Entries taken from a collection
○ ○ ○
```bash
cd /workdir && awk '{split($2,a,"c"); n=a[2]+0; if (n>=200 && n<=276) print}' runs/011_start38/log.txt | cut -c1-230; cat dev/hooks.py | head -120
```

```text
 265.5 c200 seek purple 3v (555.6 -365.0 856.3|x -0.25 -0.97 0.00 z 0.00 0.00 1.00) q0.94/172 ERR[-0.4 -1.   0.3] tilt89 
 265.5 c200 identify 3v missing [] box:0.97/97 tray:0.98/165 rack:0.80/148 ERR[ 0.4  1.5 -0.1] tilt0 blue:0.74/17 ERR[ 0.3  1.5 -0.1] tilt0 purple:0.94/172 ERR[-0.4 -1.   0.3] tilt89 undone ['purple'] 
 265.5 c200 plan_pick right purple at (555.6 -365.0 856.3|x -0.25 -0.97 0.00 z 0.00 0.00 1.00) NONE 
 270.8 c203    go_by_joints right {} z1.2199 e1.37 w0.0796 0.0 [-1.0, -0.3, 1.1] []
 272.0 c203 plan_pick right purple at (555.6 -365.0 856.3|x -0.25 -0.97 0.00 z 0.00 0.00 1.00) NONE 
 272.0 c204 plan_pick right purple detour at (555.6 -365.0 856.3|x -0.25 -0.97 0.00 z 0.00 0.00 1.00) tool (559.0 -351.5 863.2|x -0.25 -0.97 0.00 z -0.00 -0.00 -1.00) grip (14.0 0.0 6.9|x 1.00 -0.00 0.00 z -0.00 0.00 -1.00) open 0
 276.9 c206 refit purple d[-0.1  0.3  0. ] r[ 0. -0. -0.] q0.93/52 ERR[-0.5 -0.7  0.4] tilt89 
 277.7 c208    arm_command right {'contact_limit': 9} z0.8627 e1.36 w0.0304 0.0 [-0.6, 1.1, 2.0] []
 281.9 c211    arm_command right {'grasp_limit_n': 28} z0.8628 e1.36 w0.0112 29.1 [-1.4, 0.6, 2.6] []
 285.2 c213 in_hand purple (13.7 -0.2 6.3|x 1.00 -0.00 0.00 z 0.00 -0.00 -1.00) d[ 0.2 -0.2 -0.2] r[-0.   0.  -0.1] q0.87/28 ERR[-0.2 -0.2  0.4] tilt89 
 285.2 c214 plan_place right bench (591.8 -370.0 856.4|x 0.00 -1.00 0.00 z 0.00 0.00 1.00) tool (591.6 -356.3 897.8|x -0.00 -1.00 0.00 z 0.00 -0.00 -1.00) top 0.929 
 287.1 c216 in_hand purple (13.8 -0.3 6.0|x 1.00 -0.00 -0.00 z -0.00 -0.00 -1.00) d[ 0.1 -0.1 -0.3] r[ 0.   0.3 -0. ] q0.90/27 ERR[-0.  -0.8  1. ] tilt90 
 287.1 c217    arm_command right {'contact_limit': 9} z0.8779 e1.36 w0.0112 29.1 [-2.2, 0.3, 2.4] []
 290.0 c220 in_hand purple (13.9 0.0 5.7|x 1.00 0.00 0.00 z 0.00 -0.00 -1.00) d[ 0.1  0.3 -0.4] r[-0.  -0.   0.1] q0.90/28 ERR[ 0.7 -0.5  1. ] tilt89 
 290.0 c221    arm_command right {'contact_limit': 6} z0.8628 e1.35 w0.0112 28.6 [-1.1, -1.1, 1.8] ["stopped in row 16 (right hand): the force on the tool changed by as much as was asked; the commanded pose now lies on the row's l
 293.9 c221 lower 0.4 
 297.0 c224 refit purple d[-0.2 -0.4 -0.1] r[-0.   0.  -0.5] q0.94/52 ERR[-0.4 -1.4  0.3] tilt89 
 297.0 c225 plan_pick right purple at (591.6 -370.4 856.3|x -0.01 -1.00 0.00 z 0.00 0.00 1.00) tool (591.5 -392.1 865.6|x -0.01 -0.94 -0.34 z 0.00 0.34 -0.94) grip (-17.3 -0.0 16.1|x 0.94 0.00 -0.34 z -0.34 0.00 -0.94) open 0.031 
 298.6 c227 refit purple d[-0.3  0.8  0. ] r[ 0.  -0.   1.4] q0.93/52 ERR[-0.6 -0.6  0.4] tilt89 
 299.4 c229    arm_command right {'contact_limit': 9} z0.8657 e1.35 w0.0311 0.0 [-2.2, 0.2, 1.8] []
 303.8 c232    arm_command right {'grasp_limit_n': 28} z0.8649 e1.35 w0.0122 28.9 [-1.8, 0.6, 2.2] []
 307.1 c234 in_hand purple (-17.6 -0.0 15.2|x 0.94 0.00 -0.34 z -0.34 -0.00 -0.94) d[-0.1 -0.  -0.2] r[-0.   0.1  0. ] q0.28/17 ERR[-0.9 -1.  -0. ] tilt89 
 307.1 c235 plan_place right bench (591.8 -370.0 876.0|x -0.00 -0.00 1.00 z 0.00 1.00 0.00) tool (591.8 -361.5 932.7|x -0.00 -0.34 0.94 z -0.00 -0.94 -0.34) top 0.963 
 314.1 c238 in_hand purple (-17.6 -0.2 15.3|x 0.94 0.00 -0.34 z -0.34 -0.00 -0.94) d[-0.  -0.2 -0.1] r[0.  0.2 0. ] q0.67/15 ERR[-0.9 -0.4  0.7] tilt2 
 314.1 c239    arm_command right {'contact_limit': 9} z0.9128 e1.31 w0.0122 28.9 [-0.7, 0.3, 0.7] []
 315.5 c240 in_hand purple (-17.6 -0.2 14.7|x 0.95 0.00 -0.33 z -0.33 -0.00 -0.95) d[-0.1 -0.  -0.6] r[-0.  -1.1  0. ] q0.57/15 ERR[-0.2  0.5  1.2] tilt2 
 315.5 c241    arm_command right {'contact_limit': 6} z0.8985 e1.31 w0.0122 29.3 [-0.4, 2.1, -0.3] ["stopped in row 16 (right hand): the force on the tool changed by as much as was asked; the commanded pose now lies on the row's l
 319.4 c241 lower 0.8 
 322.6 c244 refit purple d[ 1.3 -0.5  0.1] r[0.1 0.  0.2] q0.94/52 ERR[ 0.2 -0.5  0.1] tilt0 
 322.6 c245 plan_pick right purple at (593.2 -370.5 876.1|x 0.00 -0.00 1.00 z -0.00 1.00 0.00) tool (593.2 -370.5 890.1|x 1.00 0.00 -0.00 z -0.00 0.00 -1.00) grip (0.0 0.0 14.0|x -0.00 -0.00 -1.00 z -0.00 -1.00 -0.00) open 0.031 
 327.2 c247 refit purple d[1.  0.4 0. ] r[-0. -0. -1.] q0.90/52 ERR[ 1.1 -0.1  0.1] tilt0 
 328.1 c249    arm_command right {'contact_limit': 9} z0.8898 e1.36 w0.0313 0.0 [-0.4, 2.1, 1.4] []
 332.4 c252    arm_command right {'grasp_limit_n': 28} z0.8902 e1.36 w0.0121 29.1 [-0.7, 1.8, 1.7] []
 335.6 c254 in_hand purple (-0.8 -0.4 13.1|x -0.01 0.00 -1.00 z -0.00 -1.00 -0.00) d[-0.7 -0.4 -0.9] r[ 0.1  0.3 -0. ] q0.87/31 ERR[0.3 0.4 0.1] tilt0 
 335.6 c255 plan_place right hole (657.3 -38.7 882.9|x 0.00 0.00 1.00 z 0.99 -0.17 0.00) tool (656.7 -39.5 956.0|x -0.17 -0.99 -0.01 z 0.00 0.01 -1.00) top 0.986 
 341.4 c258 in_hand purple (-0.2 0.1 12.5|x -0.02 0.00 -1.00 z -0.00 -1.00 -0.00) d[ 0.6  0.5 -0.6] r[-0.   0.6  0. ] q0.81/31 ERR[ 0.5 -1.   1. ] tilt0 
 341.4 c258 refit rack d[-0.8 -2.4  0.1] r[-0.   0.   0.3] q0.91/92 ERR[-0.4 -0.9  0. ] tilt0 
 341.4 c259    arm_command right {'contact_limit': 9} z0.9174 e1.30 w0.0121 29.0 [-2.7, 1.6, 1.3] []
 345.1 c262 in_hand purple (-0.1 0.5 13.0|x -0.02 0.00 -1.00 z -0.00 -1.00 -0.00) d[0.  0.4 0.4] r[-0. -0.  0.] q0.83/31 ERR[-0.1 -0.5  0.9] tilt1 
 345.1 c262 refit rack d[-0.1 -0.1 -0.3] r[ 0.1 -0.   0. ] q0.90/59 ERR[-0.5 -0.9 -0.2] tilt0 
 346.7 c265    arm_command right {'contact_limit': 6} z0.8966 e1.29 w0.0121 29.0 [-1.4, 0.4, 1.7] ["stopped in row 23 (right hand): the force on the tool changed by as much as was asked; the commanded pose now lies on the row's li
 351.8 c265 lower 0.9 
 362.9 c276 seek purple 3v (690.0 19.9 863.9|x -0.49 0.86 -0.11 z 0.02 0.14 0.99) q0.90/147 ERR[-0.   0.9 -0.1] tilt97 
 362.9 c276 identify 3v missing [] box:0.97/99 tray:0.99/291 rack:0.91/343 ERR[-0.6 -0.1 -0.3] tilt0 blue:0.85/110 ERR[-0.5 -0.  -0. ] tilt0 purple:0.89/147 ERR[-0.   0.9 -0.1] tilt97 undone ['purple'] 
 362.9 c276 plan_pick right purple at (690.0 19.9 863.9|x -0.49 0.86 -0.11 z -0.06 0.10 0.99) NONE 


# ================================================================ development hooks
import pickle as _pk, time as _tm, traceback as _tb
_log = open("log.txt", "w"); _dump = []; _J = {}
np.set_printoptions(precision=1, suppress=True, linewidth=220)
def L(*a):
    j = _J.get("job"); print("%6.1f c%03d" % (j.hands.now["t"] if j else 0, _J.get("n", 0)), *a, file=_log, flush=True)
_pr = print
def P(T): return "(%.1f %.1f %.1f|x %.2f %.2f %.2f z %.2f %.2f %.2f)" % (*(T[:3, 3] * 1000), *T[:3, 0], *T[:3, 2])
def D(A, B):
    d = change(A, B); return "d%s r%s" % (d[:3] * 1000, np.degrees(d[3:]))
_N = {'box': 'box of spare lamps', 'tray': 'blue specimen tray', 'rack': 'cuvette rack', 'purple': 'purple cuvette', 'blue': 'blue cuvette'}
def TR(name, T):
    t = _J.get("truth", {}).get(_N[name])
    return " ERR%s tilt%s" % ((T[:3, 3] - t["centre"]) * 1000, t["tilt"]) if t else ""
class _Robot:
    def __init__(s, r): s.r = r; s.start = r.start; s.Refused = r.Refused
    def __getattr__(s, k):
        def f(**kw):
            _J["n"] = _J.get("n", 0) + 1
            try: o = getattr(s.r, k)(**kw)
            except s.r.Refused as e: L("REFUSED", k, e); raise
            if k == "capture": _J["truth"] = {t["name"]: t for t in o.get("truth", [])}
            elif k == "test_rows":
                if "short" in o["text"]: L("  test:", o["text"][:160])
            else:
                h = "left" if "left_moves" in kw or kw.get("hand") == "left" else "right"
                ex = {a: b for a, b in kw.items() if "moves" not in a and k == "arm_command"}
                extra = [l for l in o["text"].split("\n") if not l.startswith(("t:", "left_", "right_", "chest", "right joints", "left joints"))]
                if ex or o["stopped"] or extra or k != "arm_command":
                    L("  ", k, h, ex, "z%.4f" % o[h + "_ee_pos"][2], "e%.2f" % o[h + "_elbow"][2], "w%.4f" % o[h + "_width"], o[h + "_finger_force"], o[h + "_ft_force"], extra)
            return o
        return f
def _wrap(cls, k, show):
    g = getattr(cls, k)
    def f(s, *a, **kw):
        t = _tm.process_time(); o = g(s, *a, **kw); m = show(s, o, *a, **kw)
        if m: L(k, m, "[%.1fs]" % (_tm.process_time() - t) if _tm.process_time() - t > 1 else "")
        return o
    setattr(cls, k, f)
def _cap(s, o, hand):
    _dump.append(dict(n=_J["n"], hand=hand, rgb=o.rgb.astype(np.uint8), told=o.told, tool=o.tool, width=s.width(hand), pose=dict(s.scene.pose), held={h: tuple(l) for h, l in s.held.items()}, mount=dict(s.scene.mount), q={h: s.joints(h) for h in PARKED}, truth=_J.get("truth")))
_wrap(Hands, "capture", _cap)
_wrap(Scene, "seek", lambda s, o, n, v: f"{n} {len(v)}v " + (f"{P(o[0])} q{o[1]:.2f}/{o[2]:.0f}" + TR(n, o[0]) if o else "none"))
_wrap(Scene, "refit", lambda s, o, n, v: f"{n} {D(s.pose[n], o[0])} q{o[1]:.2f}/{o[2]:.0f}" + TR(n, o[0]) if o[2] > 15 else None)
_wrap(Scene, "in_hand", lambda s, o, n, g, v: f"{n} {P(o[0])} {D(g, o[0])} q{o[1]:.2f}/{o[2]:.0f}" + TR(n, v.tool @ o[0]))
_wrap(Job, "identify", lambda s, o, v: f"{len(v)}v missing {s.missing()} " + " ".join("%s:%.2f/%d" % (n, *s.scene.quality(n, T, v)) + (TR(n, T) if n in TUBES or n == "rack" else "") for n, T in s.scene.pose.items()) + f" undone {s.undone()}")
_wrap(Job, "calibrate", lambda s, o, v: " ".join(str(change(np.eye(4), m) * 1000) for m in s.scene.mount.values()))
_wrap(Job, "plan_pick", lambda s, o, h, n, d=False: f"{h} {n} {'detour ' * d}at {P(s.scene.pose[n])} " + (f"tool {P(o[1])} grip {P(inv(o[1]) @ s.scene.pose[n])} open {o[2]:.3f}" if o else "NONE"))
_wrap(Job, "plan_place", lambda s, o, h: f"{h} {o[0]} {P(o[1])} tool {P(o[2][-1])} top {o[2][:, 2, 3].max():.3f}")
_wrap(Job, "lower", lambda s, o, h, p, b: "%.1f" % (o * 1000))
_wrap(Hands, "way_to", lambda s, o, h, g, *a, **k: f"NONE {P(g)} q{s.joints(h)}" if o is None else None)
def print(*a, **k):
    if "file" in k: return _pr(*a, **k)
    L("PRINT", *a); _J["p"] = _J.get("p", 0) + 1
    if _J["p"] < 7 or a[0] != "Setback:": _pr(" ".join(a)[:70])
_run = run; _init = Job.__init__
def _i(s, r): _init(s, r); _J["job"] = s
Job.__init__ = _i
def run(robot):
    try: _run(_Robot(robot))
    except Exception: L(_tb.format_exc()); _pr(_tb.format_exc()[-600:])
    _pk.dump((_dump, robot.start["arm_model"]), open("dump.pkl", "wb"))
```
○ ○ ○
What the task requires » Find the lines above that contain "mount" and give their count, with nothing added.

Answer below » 2